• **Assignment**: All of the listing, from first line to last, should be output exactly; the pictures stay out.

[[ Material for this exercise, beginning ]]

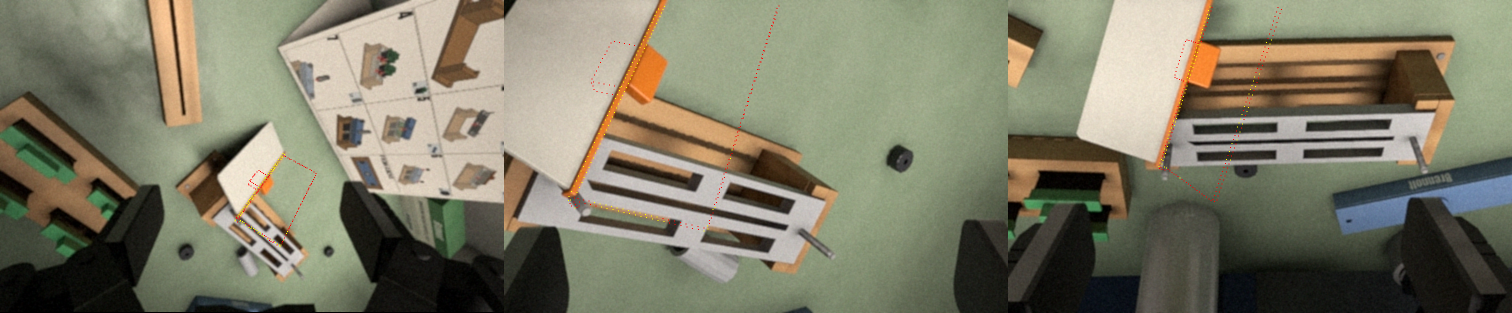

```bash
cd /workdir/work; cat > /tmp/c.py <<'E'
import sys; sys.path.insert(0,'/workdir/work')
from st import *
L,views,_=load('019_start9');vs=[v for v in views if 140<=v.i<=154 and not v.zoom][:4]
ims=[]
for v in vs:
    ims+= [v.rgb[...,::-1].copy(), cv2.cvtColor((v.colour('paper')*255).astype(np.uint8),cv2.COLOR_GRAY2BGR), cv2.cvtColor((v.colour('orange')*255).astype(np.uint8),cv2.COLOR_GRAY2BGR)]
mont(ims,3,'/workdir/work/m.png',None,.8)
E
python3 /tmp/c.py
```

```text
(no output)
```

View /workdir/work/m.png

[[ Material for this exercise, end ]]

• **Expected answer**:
```bash
cd /workdir/work; cat > /tmp/c.py <<'E'
import sys; sys.path.insert(0,'/workdir/work')
from st import *
L,views,_=load('019_start9');vs=[v for v in views if 140<=v.i<=154 and not v.zoom][:4]
ims=[]
for v in vs:
    ims+= [v.rgb[...,::-1].copy(), cv2.cvtColor((v.colour('paper')*255).astype(np.uint8),cv2.COLOR_GRAY2BGR), cv2.cvtColor((v.colour('orange')*255).astype(np.uint8),cv2.COLOR_GRAY2BGR)]
mont(ims,3,'/workdir/work/m.png',None,.8)
E
python3 /tmp/c.py
```

```text
(no output)
```

View /workdir/work/m.png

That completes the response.